Les victimes innocentes massacrées lors de la crise ivoirienne (de septembre 2002 à avril 2011) qui ont été «convoquées», samedi dernier, par la Commission Dialogue, Vérité et Réconciliation (Cdvr), n’ont pas manqué de s’exprimer au cours de la cérémonie dite de «deuil des violences et de purification». C’est le 1er vice-président de la Cdvr, Nanan Awoula Tanoé Désiré, chef suprême des N’Zima-Kôtôkô, qui en a fait les frais, à son entrée, en s’étalant de tout son long, la face pointée vers le ciel, après s’être entremêlé les pas dans les câbles de la régie.
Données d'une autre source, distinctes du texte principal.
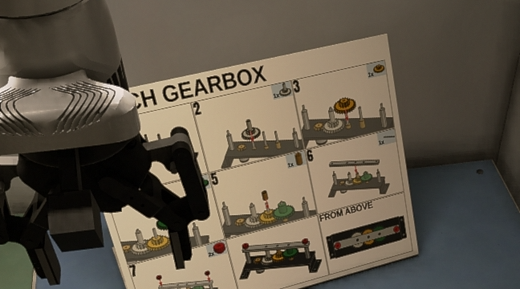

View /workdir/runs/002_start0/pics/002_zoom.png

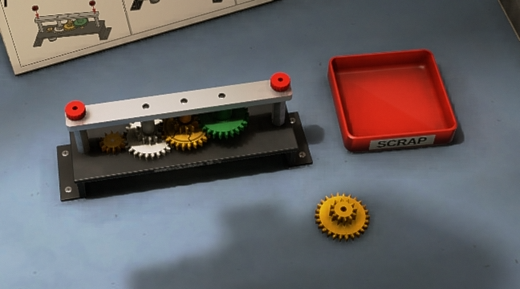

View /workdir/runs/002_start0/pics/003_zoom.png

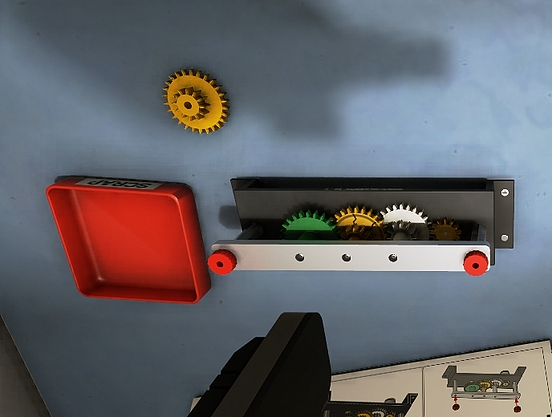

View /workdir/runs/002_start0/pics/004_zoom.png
Ce que les 4500 personnes, qui ont pris place à la salle Anoumabo du palais de la Culture de Treichville, n’ont pas manqué d’interpréter comme le signe d’un mauvais présage. «Les morts ne sont pas contents. On dirait qu’ils ne sont pas d’accord avec ce qui est en train de se faire», a soutenu un chef traditionnel invité à la cérémonie. Et comme pour, sans doute, dire qu’ils n’accordent aucune importance au processus de réconciliation, aucun membre du gouvernement n’a pointé présent à cette cérémonie voulue solennelle par les organisateurs. Pour demander pardon à nos morts, le président de la Cdvr, l’ex-Premier ministre, Charles Konan Banny, s’est mis à genoux, lors de son allocution. Par ailleurs, on a remarqué l’absence des Komians (féticheurs traditionnels Akan) et des danseuses d’Adjanou (féticheuses initiées) qui sont, dans les us et coutumes de certains peuples ivoiriens, ceux-là mêmes habilités à exorciser le deuil et faire la purification.
La cérémonie a été marquée par les exhortations des représentants de la chefferie traditionnelle, des chrétiens et des musulmans, au mea-culpa, à la repentance, au pardon et à la réconciliation. «Il faut sortir des considérations régionalistes et ethniques pour bâtir une société nouvelle avec des valeurs de paix, d’amour, de Justice, d’équité et d’humilité dans la diversité et le pardon mutuel. Plus jamais ça en Côte d’Ivoire. Le sang a coulé, trop coulé. Nous avons trop pêché. C’est pourquoi, il faut se repentir et demander pardon», ont confessé les intervenants. «Nous allons continuer à dialoguer avec les hommes politiques sur la nécessité de se réconcilier, d’être ensemble, car il est bon d’être ensemble», a indiqué Banny. Avant de préciser qu’il n’y a pas de réconciliation sans reconnaissance du droit de la victime. «L’effusion de sang et la mort d’hommes qui s’ensuit sont considérées partout en Côte d’Ivoire comme une immense catastrophe parce qu’elles entrainent la rupture de trois liens que sont la relation de la terre qui est forcée d’absorber le sang humain versé, le respect envers les esprits et le lien des Etres humains avec l’univers. Nous envisageons de consacrer un mois entier à cet exercice psychologique et culturel qui connaîtra son apothéose avec la célébration nationale», a-t-il conclu.